Lecture on how image syntax can change with papers, developers and different photographic techniques, and even size. Lecture will include demonstrations.

Printing (Suggestion, try different papers: Warm Tone or Cold Tone paper and fiber based.

DEMO AND LECTURE ON FIBER BASED PAPER, CONTINUOUS TONED LITH FILM (Macro film) FOR INTER NEGATIVES OR FOR LIGHT BOXES.

Break for lunch.

Critique of assignment #2 (4 images or more).

 

Thursday, July 18
MIDTERM TEST.

Presentation and demo on mounting and matting. Where to buy boards?
Demo on Spot Toning.

Field Trip: To a Photography Exhibition

Individual meetings with Romeo, if you have not had one.

Break for lunch.

Printing or photograph for Assignment #3.

Week 4

Tuesday, July 23
I will show my work and discuss my philosophy as a photographer.

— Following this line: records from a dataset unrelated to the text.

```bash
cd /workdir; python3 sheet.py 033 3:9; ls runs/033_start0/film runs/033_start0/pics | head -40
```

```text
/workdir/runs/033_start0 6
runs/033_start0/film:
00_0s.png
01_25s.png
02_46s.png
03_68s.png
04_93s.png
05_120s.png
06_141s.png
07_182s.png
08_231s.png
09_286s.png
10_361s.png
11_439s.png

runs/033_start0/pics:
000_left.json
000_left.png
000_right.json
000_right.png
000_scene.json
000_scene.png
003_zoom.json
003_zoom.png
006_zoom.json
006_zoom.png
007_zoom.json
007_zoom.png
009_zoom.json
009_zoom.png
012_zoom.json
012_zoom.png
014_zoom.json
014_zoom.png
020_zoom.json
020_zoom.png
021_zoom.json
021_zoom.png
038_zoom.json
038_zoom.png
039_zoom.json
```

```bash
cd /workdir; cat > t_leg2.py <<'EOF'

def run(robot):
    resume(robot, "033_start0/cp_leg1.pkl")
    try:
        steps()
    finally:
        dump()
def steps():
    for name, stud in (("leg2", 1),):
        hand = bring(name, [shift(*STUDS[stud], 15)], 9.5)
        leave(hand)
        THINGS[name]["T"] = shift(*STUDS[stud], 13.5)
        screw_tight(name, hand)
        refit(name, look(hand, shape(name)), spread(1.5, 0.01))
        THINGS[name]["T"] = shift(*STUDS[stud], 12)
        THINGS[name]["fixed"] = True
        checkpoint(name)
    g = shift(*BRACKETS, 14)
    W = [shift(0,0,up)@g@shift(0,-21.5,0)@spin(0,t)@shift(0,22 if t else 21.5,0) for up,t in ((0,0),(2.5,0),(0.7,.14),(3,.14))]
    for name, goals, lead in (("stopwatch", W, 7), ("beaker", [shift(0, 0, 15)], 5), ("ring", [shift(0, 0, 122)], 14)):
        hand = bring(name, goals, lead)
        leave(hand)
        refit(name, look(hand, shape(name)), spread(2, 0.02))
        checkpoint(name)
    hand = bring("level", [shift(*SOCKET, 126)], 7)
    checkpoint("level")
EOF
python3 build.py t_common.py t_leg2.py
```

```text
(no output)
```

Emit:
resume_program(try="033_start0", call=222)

Individual meetings with Romeo for your final project, a requirement! for all.

Printing for project #3.

Break for lunch.

Printing for project #3.
(Reminder: Final critique next class.)

 

Thursday, July 25
Print and finish preparations for critique in morning.

Afternoon:
FINAL CRITIQUE (10 to 12 images and an artist statement)
I will keep your work until the end of the day, so I can make reproductions.

When I can organize a field trip to an exhibition, you will be notified!